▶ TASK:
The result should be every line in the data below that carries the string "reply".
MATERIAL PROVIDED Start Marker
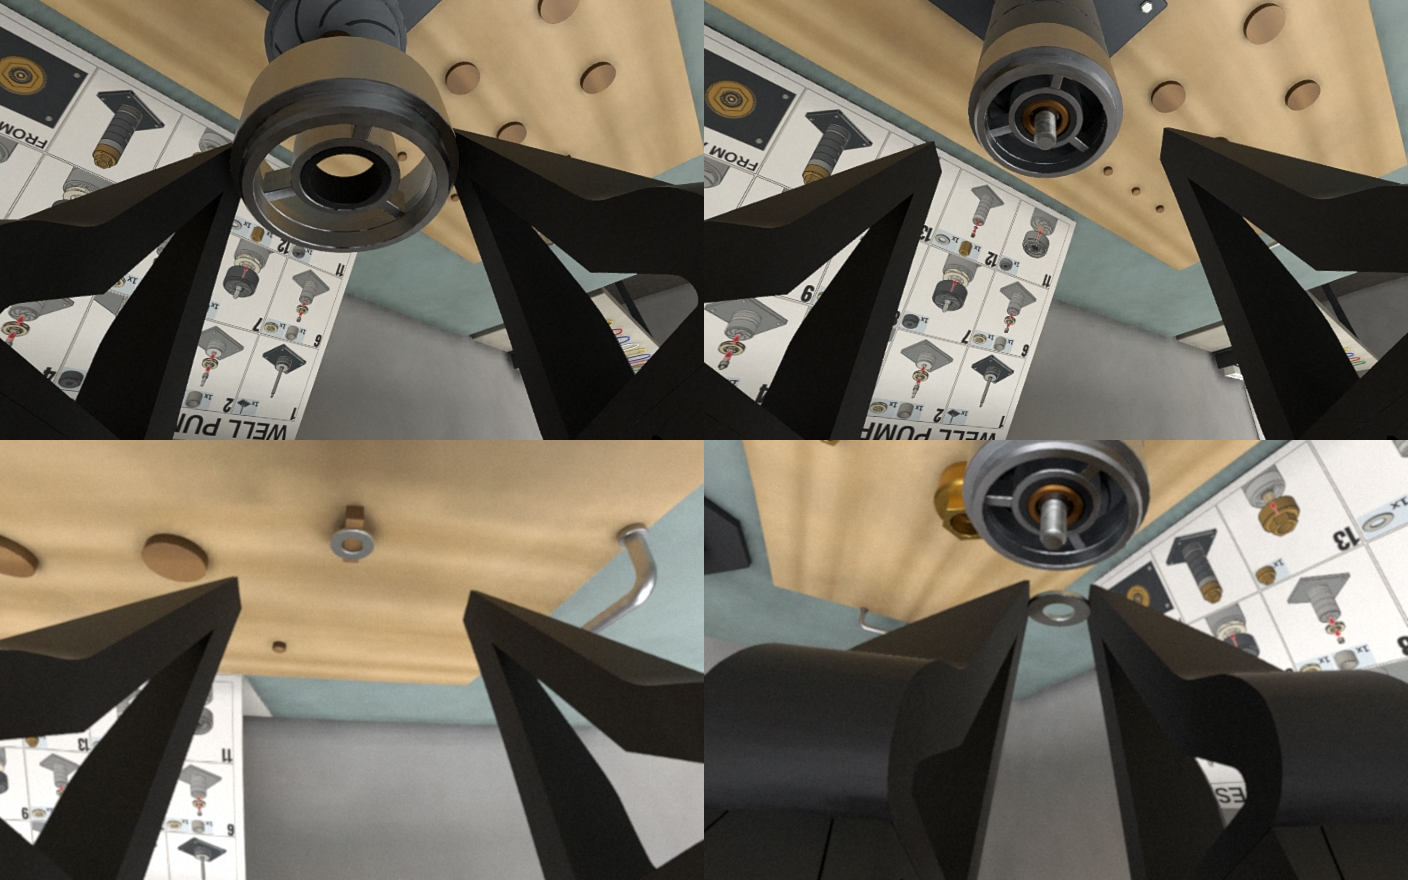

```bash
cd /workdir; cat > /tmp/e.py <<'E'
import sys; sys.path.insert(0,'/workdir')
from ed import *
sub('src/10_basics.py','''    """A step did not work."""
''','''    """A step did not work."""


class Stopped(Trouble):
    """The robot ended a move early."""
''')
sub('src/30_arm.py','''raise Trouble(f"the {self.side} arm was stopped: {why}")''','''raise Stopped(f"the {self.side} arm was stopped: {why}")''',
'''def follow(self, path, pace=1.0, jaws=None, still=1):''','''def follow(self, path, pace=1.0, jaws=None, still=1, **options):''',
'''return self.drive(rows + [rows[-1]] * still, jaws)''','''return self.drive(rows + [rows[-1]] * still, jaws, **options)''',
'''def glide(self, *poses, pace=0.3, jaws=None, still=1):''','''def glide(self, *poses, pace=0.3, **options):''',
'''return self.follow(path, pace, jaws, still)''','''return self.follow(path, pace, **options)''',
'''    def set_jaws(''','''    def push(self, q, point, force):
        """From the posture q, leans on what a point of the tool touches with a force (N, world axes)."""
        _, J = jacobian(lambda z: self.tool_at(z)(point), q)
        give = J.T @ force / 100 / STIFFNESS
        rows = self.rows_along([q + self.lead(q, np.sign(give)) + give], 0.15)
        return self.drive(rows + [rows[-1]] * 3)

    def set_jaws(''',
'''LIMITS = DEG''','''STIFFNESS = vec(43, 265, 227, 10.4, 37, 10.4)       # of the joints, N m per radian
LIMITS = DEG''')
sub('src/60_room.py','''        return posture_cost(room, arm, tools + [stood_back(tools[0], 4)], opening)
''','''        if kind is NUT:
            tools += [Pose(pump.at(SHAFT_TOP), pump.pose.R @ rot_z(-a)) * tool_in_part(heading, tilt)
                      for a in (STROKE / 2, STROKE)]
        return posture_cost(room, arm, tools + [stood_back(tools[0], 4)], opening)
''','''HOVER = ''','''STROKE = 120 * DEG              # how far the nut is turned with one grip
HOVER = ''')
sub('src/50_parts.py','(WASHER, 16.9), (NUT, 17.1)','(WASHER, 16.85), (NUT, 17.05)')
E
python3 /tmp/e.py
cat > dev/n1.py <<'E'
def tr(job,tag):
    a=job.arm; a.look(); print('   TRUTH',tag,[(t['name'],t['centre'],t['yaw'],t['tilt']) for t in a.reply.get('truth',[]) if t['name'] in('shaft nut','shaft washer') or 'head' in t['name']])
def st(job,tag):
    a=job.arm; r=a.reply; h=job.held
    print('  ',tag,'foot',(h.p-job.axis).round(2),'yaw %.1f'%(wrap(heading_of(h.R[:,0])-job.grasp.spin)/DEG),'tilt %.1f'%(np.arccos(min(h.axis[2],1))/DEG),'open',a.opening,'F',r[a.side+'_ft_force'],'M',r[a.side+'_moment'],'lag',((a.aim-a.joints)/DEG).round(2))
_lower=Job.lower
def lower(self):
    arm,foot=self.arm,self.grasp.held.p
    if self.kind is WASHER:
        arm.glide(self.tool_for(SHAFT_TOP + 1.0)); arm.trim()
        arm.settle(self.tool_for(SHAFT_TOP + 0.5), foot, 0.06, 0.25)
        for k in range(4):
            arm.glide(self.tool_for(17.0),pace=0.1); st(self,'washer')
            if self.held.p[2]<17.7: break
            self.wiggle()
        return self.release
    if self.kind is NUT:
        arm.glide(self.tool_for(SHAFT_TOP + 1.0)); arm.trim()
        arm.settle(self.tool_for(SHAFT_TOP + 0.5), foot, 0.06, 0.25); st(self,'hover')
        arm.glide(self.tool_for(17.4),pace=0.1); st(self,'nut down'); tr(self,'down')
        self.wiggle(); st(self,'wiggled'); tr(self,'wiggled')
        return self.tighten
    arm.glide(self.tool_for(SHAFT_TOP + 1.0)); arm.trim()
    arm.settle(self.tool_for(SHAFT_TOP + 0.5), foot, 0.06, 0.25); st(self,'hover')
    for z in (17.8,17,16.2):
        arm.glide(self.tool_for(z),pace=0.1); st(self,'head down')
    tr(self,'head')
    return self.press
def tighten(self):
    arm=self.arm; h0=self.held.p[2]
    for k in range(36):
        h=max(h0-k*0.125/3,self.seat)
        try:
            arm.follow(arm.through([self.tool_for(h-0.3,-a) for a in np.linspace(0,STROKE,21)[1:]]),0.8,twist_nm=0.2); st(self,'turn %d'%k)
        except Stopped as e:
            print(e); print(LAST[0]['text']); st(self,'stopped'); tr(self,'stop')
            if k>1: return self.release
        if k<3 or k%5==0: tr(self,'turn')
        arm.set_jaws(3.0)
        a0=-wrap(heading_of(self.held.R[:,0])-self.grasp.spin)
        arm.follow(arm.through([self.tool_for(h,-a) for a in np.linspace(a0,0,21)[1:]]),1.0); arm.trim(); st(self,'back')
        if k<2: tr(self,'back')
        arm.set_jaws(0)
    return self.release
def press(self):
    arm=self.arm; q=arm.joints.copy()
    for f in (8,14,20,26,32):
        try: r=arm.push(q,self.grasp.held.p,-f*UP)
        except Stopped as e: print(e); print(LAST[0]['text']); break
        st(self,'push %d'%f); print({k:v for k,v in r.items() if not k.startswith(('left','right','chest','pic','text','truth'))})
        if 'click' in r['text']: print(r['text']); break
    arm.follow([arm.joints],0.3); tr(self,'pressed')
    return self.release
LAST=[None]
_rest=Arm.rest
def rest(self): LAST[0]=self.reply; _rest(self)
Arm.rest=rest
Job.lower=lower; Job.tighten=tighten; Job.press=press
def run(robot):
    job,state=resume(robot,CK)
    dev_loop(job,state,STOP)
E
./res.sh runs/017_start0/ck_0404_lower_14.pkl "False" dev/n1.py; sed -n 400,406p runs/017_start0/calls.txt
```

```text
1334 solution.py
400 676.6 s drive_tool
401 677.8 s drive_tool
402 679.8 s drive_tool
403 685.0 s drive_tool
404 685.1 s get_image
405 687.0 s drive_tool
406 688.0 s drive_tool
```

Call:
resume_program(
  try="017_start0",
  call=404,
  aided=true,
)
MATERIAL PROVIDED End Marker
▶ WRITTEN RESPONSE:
    a=job.arm; a.look(); print('   TRUTH',tag,[(t['name'],t['centre'],t['yaw'],t['tilt']) for t in a.reply.get('truth',[]) if t['name'] in('shaft nut','shaft washer') or 'head' in t['name']])
    a=job.arm; r=a.reply; h=job.held
def rest(self): LAST[0]=self.reply; _rest(self)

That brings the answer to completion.